Chapter 12 Bankruptcy -
Other Chapter 12 Pages
View these pages for more information on Chapter 12.
Classification of Claims
Under 11 U.S.C. Section 1221(a)(1), the Chapter 12 Plan is funded by the Debtor making annual plan payments from his future earnings and income to the Chapter 12 Trustee. The Plan then sorts creditors' claims into 3 categories: unsecured priority, secured, and unsecured nonpriority claims. Priority claims include taxes, administrative expenses of the Chapter 12, and other debts that have been granted special status under the Bankruptcy Code. Secured claims are those where the creditor has a lien on a particular piece of property (house or car, for instance), and would have the right to sell that property if the debtor defaulted in payment. Unsecured nonpriority claims are general, unsecured claims, with no special status under the Code, and no right to collect against any particular piece of property.
Plan Needs to Pay Priority Claims in Full
To be confirmed, the Chapter 12 Plan needs to pay priority claims in full, unless they agree to less favorable treatment. In the case of domestic support obligations ("DSO" debt), although priority in nature, they can be paid less than in full as long as the debtor contributes all of his "disposable income" into the plan. Under 11 U.S.C. Section 1222(b)(2), secured creditors must be paid at least as much as the value of the collateral which stands as security for the debt, which means that "lien-stripping" is allowed. Finally, unsecured creditors are required to receive whatever is left of the Debtor's projected "disposable income" over the 3-5 year period. Disposable income is defined as income not reasonably necessary for the maintenance or support of the debtor or dependents of for making payments needed to preserve, continue, and operate the debtor's farming or commercial fishing business. Under 11 U.S.C. Section 1225(a)(4), the amount paid to unsecured nonpriority creditors also needs to be at least as much as they would receive if the Debtor's nonexempt assets were liquidated in Chapter 7. This is the so-called "best interests of creditors" test.
Effect of Plan Confirmation
Under Bankruptcy Code Section 1227(a), a confirmed Chapter 12 Plan binds the debtor and his creditors, even those creditors who may have objected to confirmation of the plan. It becomes the new contract between the parties. Unless the court orders otherwise, confirmation of the Chapter 12 plan also operates to "re-vest" the property of the bankruptcy estate back in the debtor, free of any claim or interest, except of course secured claims.
Debtor's Performance under the Plan
After confirmation, it is really up to the debtor to make the plan work. He is going to be required to live on a strict budget, at least until he can complete his plan payments. Under Bankruptcy Code Sections 1222(a)(1) & 1227, the debtor is supposed to first consult with the Chapter 12 Trustee before he incurs any substantial new debt, like borrowing to buy a new tractor. This is to maximize the ability of the debtor to perform under the plan. These purchases will be analyzed on a case-by-case basis.
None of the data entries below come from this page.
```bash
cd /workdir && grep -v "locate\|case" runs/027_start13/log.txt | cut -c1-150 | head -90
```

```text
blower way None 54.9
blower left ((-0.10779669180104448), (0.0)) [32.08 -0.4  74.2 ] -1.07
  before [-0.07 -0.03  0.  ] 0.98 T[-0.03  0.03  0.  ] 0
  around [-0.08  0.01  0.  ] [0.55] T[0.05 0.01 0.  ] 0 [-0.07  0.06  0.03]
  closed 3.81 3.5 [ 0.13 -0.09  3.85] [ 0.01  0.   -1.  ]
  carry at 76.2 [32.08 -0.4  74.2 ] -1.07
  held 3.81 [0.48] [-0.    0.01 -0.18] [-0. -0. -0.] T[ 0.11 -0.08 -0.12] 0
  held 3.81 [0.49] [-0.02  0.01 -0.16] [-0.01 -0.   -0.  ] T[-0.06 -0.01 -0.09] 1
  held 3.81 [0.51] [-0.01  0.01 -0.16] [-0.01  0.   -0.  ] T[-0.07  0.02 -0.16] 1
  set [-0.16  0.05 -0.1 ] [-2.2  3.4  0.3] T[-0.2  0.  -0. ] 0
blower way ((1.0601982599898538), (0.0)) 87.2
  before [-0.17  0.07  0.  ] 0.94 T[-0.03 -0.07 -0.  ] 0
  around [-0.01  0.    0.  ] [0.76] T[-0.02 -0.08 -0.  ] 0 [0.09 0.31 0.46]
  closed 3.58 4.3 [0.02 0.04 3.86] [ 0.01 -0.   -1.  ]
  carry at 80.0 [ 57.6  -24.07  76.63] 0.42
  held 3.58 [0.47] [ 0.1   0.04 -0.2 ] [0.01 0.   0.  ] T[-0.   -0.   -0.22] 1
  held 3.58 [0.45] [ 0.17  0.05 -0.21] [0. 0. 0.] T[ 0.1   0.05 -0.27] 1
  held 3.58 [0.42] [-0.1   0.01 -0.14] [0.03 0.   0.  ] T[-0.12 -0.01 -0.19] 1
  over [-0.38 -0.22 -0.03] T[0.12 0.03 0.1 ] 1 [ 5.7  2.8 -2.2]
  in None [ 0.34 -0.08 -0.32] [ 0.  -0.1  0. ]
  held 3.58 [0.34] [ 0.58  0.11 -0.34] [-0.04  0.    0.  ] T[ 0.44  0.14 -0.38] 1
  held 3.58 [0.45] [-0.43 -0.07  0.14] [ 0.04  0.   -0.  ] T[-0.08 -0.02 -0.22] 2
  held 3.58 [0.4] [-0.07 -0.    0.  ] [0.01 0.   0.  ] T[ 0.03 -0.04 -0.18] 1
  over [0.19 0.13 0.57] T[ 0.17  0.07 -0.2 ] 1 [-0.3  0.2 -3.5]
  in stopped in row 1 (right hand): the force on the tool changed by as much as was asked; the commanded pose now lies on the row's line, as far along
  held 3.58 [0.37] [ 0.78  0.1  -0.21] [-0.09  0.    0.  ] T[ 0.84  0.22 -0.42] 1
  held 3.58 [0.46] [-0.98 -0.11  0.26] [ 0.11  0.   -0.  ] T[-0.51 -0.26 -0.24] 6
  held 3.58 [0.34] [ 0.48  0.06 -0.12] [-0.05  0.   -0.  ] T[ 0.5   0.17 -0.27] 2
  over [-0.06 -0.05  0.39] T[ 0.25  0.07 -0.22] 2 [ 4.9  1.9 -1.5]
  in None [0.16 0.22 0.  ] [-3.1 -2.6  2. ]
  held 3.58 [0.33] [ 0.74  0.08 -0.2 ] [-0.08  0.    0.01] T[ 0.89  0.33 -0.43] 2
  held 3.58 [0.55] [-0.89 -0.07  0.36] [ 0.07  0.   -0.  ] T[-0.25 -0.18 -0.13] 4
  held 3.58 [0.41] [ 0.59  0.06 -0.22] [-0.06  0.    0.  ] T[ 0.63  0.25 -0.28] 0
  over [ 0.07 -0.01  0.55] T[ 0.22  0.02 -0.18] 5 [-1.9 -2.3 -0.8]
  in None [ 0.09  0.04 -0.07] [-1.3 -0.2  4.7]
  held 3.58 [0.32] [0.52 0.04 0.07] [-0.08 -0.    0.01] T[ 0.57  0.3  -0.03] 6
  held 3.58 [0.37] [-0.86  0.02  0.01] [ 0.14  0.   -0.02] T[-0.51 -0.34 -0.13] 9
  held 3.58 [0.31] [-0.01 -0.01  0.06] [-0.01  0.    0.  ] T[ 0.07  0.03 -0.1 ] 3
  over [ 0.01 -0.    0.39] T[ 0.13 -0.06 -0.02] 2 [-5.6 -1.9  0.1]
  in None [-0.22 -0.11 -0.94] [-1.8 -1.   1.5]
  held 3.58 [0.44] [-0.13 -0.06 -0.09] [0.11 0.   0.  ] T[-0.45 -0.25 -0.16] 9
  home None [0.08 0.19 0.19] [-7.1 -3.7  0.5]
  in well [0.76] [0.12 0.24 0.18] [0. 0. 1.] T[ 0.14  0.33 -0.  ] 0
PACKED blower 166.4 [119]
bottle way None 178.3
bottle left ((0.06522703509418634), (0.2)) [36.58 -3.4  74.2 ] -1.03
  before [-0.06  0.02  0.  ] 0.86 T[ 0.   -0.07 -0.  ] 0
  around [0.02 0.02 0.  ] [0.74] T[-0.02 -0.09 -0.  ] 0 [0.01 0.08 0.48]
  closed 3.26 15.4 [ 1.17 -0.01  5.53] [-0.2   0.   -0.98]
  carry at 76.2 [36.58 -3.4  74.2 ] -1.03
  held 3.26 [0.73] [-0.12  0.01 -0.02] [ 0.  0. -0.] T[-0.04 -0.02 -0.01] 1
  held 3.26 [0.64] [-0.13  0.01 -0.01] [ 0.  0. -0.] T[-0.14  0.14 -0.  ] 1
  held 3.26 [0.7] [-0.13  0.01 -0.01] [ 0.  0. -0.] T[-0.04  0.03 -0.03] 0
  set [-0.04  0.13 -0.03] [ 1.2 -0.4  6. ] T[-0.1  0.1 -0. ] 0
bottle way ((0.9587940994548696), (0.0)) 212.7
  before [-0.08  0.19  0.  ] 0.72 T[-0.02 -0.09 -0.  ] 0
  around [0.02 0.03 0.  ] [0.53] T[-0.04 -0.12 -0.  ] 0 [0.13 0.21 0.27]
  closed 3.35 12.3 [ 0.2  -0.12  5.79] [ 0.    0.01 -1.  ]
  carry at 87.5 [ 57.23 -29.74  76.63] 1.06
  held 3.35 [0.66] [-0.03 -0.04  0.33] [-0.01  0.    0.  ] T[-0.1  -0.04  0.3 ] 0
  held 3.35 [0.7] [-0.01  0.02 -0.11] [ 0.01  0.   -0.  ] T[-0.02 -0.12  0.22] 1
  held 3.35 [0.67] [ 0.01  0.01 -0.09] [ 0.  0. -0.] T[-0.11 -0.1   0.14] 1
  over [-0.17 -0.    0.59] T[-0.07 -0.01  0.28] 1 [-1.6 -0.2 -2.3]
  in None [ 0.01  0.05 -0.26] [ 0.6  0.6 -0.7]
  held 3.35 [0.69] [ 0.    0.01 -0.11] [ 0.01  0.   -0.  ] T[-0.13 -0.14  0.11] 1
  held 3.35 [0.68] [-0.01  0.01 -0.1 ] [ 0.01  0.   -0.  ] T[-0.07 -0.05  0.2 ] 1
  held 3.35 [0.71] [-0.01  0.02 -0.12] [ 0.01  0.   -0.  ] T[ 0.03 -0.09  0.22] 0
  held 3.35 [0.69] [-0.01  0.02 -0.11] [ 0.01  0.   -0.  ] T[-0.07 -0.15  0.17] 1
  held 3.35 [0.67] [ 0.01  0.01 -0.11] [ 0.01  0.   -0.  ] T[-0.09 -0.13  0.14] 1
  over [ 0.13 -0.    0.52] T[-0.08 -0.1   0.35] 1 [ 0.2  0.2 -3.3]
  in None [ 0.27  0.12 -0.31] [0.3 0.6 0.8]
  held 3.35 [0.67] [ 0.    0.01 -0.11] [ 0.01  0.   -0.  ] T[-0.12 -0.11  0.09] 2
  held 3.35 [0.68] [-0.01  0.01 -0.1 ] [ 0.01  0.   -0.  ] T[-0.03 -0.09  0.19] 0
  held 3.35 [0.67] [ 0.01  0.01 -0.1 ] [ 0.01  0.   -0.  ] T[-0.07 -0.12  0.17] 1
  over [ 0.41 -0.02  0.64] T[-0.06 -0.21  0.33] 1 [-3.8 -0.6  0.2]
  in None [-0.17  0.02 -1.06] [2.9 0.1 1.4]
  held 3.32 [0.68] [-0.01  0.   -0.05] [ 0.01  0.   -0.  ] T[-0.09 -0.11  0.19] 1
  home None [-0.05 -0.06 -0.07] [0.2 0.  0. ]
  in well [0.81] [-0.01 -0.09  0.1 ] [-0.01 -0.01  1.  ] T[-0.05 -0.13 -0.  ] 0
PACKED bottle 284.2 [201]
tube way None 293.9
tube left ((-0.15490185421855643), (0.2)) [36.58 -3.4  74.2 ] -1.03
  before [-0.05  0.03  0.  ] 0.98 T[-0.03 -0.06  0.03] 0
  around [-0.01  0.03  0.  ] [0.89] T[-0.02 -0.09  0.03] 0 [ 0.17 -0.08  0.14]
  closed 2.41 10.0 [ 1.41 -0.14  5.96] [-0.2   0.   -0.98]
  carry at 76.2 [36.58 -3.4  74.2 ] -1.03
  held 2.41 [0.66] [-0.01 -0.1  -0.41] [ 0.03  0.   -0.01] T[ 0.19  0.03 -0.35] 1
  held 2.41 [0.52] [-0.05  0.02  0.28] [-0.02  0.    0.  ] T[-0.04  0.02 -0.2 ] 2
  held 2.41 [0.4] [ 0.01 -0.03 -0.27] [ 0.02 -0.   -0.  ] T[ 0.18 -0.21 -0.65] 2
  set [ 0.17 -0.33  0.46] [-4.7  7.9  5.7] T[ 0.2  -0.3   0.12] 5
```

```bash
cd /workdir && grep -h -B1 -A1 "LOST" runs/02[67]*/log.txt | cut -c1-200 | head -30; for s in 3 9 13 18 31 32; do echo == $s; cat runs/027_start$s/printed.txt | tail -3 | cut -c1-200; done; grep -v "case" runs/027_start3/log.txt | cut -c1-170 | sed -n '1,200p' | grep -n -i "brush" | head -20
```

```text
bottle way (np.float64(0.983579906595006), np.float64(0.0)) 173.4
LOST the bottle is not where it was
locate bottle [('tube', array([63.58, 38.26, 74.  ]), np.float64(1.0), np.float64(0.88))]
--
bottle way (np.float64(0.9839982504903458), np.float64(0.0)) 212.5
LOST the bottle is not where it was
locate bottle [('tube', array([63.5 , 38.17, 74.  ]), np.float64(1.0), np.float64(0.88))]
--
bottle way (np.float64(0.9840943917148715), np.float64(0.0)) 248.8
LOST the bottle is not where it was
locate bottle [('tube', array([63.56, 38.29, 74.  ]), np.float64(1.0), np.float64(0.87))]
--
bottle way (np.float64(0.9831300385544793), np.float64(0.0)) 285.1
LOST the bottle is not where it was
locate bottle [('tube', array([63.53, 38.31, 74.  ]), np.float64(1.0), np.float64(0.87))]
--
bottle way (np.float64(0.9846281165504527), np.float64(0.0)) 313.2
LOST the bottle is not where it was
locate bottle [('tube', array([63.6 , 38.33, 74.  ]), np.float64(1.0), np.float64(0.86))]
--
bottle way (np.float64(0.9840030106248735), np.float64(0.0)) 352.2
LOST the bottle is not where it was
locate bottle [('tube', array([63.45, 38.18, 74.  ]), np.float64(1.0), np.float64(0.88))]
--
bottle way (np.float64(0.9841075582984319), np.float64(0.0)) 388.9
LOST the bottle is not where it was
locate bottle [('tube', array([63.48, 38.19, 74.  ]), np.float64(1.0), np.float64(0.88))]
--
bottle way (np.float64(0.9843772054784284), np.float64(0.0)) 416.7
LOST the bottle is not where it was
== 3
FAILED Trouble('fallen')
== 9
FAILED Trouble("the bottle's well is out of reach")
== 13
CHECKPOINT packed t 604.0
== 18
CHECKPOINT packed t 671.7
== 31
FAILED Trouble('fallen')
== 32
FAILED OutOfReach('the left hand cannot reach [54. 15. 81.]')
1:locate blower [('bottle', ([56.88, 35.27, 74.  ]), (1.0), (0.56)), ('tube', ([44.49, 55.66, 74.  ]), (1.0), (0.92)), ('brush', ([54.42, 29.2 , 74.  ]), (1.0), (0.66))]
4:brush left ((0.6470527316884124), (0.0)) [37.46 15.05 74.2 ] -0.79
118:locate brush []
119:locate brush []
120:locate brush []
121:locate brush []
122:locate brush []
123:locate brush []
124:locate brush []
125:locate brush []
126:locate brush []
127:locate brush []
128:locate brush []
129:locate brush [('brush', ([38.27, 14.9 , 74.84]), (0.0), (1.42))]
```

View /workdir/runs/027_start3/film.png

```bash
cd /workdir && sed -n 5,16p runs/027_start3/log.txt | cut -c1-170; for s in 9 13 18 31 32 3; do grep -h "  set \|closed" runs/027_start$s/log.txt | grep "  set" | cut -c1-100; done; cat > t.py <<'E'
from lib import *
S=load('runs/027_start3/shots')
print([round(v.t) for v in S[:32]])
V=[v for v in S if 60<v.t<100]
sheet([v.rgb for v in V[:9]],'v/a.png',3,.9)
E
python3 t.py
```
Post-confirmation Modification of the Plan
Sometimes, despite his best efforts, the debtor
is unable to perform under the Plan. Congress has taken this into
account by enacting Bankruptcy Code Section 1229(a). That section
provides that a Chapter 12 Plan can be modified after confirmation,
for cause shown. This can include increasing or decreasing payments
due to a change in the debtor's income or expenses, extending the
time for payment (as long as the plan term does not exceed 5 years),
and decreasing the payment to a particular credit if that creditor
has received payment from another source, such as from a co-signer
of the debt. The modified plan still has to meet the statutory requirements
for confirmation. In no event can a creditor seek to retroactively
increase the plan payments, per 11 U.S.C. Section 1229(d)(1).